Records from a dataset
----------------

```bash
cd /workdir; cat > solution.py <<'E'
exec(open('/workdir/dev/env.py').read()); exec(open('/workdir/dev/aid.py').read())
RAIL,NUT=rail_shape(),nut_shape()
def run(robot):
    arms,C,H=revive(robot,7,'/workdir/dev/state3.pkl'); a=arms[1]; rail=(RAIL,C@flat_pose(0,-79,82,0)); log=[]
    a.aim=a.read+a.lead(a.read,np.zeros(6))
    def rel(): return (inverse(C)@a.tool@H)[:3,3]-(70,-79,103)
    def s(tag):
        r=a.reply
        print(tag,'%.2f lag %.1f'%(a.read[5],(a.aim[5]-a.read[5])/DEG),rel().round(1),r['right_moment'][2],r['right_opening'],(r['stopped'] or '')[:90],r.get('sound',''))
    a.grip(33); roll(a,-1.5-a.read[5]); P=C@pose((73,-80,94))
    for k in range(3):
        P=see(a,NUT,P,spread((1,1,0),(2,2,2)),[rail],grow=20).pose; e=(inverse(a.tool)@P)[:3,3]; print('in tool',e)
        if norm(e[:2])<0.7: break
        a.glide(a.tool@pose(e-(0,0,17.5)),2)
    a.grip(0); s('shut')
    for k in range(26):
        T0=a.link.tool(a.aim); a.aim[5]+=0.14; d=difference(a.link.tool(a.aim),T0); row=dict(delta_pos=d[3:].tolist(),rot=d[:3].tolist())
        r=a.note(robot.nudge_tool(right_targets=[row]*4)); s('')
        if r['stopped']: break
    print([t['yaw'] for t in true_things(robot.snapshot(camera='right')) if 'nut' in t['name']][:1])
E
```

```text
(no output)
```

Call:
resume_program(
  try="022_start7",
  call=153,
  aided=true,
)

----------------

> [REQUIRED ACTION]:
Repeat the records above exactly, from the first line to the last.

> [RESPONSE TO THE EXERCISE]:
```bash
cd /workdir; cat > solution.py <<'E'
exec(open('/workdir/dev/env.py').read()); exec(open('/workdir/dev/aid.py').read())
RAIL,NUT=rail_shape(),nut_shape()
def run(robot):
    arms,C,H=revive(robot,7,'/workdir/dev/state3.pkl'); a=arms[1]; rail=(RAIL,C@flat_pose(0,-79,82,0)); log=[]
    a.aim=a.read+a.lead(a.read,np.zeros(6))
    def rel(): return (inverse(C)@a.tool@H)[:3,3]-(70,-79,103)
    def s(tag):
        r=a.reply
        print(tag,'%.2f lag %.1f'%(a.read[5],(a.aim[5]-a.read[5])/DEG),rel().round(1),r['right_moment'][2],r['right_opening'],(r['stopped'] or '')[:90],r.get('sound',''))
    a.grip(33); roll(a,-1.5-a.read[5]); P=C@pose((73,-80,94))
    for k in range(3):
        P=see(a,NUT,P,spread((1,1,0),(2,2,2)),[rail],grow=20).pose; e=(inverse(a.tool)@P)[:3,3]; print('in tool',e)
        if norm(e[:2])<0.7: break
        a.glide(a.tool@pose(e-(0,0,17.5)),2)
    a.grip(0); s('shut')
    for k in range(26):
        T0=a.link.tool(a.aim); a.aim[5]+=0.14; d=difference(a.link.tool(a.aim),T0); row=dict(delta_pos=d[3:].tolist(),rot=d[:3].tolist())
        r=a.note(robot.nudge_tool(right_targets=[row]*4)); s('')
        if r['stopped']: break
    print([t['yaw'] for t in true_things(robot.snapshot(camera='right')) if 'nut' in t['name']][:1])
E
```

```text
(no output)
```

Call:
resume_program(
  try="022_start7",
  call=153,
  aided=true,
)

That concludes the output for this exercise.